Worse than doing nothing, hidden bias training may even backfire and cause more prejudiced behavior. A 2014 study from professors at Washington University in St. Louis and University of Virginia showed that telling people everyone is biased makes them more likely to act on those biases. “People tend to do whatever other people are doing,” said Melissa Thomas-Hunt, one of the paper’s authors. “If we say that everyone stereotypes, the norm has become that people stereotype. Now I’m not that motivated to change my behavior because everyone’s doing it.” She said the findings left diversity advocates and scholars surprised and disarmed. “This has been seen as the cure to all the ills of stereotyping and why people are not advancing,” she said. “And now to suggest that this might be flawed as a mechanism, people are caught off guard and don’t know where to turn.”
Looming over this growing practice is an even bigger problem: very few firms are measuring the effects of trainings or software, and even fewer are doing it in controlled settings. Many of the software startups are so young they haven’t had time to field-test their products. Instead, services like Unitive are targeting clients with 60,000 employees or more to be able to do large-scale testing within the workplace — but results won’t come for months. For companies who have released their diversity numbers – and feel a pressure to show some improvement in a year — testing each new tool or training is a luxury they don’t have time for. Instead, they try several tactics at once and see if numbers improve.
“I don’t know that we’ll ever be able to know exactly what did it for us,” said Anne Toth, vice president of people and policy at Slack, which recently started doing company-wide unconscious bias training alongside several other initiatives. “But if the data indicate we’re trending in a way that’s positive for our company, then I think we’re going to be happy with that outcome.”

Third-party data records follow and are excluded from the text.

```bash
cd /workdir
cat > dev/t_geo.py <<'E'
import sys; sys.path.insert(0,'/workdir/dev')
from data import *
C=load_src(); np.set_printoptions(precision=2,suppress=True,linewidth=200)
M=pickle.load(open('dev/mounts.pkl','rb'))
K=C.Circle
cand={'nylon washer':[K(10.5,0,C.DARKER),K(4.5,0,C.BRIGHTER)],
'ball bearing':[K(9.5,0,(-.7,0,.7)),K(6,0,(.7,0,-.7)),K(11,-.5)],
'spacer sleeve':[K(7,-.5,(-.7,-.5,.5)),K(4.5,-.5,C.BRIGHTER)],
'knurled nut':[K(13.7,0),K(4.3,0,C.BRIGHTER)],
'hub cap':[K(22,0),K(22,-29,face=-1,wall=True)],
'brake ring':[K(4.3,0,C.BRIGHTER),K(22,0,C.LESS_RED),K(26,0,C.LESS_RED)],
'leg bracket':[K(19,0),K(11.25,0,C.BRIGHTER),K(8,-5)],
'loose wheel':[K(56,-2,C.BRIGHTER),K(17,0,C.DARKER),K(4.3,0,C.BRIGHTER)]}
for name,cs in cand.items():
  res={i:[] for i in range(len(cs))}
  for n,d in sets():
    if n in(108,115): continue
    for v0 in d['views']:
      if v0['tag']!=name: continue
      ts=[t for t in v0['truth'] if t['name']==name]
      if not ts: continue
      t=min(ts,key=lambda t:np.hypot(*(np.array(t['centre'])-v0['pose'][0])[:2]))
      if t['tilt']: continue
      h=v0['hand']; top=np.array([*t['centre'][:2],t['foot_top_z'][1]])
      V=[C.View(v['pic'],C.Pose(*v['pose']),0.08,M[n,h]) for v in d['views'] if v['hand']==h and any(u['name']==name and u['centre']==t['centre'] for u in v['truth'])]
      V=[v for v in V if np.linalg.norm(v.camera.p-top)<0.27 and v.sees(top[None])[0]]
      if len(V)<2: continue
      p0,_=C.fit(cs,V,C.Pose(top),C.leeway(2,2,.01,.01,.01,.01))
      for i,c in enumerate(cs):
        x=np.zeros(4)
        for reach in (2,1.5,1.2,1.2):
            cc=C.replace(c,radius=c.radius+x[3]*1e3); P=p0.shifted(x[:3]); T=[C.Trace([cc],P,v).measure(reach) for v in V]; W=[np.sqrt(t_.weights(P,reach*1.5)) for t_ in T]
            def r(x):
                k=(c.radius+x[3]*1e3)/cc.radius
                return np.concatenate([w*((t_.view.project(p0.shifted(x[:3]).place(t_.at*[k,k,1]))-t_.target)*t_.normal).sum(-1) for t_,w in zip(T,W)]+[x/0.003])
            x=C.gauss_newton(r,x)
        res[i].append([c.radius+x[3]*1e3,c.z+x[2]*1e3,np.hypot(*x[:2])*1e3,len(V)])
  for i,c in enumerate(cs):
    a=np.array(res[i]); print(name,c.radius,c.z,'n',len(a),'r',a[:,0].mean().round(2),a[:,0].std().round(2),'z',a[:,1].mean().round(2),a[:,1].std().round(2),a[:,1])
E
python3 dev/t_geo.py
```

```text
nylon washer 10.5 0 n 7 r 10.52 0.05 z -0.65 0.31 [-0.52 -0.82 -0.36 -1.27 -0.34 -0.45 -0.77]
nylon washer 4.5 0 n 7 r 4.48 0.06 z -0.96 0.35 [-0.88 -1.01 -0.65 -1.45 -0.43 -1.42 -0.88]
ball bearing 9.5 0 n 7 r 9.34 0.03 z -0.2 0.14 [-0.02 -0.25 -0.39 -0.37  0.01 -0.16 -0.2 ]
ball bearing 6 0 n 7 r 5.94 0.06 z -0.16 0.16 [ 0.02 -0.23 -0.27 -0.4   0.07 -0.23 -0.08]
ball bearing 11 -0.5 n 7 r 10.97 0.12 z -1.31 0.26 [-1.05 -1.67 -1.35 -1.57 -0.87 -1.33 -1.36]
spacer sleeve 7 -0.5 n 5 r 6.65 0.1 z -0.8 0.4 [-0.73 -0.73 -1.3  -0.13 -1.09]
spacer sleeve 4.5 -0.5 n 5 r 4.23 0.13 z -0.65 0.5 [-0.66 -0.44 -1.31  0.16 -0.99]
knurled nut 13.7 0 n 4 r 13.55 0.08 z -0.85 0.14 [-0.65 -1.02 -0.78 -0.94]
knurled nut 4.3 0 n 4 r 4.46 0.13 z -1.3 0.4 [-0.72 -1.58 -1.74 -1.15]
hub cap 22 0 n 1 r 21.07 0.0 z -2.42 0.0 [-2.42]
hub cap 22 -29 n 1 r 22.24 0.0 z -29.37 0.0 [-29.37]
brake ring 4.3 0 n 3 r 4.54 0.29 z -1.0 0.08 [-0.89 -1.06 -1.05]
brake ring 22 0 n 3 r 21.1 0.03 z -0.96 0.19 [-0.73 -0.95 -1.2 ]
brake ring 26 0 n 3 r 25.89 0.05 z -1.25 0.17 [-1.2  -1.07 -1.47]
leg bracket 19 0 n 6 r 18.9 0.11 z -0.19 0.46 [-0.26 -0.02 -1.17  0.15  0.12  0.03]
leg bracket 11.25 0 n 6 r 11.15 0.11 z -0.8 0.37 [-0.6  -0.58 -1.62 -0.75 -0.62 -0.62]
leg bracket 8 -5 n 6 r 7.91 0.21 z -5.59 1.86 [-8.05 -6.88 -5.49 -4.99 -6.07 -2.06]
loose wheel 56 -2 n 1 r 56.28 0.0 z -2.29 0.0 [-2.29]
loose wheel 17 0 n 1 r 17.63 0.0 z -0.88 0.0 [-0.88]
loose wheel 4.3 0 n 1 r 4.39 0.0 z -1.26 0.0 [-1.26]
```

Some firms can’t even point to a correlation between training and improvement, let alone causation. This summer, as companies started to release a second round of diversity numbers, the changes were often 1% — or no change at all. Google has been able to measure and show, using control groups, that Googlers who went through unconscious bias training felt more aware of unconscious bias and felt more motivated to stop it. But does it mean that they – or any others who are being taught about bias — are less likely to make biased decisions? Beyond a handful of positive anecdotes, there’s not much evidence yet that the answer is “yes.”